Then the second season came and lost me a little bit with it's convoluted story lines, but I was willing to ignore these and hang on for the ride. The third season almost lost me completely: while the title sequence was (and always has been) terrifying, the overall campiness and basic lack of anything scary drove me to almost ditch the show. But then they announced what the theme of the fourth season would be - Freak Show - and pulled me right back in.
RIP buddy |
I say was because - BIG OL' SPOILERS AHEAD - they already killed off Twisty. And with that, they may have killed off my viewership.
Let's go through everything that's wrong with the show right now. I've got time to kill, I guess. For starters, the dialogue is laughably bad. As in, I actually spend most of the episode laughing at some of the shit that these characters say. I honestly don't know if it's intentional at this point, but it's just so campy and awful. Also, Kathy Bate's accent is way overdone and outrageously weird.
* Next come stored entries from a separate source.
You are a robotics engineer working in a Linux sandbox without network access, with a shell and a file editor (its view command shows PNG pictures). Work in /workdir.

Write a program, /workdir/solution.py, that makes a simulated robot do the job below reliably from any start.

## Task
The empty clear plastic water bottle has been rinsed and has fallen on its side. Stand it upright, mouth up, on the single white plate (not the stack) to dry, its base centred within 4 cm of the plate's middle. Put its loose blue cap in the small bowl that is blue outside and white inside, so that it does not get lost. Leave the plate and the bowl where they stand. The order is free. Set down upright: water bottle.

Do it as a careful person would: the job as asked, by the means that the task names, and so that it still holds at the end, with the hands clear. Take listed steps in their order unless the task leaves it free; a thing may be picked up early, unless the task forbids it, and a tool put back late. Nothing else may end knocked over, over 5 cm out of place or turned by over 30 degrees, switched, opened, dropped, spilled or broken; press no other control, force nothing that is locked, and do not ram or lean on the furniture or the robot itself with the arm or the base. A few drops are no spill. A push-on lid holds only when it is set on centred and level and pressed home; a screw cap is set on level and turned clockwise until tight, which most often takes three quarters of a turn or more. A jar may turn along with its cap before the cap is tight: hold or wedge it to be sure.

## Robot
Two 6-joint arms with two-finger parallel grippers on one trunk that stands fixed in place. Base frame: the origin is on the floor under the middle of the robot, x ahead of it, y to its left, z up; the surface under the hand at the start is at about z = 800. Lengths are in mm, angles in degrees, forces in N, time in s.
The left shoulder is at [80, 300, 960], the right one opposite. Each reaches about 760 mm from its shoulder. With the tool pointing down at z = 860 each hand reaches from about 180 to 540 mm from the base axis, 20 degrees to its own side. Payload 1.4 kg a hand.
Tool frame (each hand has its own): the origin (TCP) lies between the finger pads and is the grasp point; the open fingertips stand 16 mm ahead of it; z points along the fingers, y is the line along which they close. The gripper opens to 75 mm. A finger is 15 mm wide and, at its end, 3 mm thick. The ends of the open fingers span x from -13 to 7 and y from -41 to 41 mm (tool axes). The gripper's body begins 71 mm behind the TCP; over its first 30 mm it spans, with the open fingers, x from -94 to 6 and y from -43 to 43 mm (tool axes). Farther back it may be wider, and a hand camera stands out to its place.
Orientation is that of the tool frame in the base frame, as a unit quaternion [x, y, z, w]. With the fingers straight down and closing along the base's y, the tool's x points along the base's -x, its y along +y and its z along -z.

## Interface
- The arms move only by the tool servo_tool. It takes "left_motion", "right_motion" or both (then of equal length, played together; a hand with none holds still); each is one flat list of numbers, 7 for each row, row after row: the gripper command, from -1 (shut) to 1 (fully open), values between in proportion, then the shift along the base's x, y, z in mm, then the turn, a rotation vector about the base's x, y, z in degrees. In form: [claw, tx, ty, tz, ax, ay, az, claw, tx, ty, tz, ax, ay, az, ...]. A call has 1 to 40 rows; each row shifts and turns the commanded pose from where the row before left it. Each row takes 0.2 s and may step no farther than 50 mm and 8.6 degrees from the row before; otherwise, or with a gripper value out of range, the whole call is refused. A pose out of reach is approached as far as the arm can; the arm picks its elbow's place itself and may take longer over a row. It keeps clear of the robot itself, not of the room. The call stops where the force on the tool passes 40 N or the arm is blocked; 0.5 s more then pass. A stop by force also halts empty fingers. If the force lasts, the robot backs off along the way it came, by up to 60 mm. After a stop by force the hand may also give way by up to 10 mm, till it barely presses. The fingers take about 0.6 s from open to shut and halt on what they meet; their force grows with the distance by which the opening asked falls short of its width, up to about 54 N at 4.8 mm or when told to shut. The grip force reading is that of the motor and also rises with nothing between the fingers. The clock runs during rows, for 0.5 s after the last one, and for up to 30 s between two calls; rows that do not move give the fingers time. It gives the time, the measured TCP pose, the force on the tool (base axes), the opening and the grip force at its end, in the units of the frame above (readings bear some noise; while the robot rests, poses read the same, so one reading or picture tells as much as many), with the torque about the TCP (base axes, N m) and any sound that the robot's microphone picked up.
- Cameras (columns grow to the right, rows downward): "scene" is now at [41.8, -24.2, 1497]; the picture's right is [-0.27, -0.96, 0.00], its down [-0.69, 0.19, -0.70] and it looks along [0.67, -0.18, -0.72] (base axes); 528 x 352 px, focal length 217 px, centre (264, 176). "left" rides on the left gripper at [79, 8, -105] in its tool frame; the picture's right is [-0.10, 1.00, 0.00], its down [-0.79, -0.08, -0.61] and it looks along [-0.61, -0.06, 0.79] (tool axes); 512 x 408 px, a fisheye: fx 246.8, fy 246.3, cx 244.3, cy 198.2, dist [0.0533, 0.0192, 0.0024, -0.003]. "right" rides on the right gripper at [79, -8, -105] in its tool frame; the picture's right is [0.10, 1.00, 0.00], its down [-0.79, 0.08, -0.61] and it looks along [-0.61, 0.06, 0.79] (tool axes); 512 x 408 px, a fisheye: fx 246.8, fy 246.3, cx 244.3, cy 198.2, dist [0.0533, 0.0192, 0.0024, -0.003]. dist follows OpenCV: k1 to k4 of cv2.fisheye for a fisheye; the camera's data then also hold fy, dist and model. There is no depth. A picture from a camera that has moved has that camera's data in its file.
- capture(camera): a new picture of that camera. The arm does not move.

Aesthetically, Ryan Murphey spends too much time - as always - attempting to make weirdly stylized and dynamic shots. This season is set in the 50s, and as Meghan Malone has so adeptly pointed out, if they had filmed the season as if it was something filmed from that era, it would be way less distracting and make the acting/dialogue slightly more believable. Instead, we're stuck with 30 different shots to cover a 1 minute scene. Not to mention that half of the strange shots are done just so Murphey can cover his own ass when it comes to saving on special effects (every time Sarah Paulson's two-headed character is framed with just one head in shot, you know they got a little lazy)
ooh yah, eh |
Finally, this season has featured some of the weakest characters of any Horror Story season thus far. You'd think that the Freaks - each of the main characters is easily distinguishable by some physical deformity or another - would be relatable or unique or even significant in their own way. This is what made Twisty - and, if we're lucky, Dandy - so special: they were interesting. Three dimensional. Complex. The last episode briefly dipped into the past of a few other key characters, but apart from this, all of the plot lines that don't feature a killer psycho clown have just been boring. Find a way to make me actually care about some of the other freaks, Ryan Murphey, and I'll stick with the show for at least the rest of this season.
Eh. Who am I kidding. As long as there's at least one more psycho clown out there, I guess I'm committed.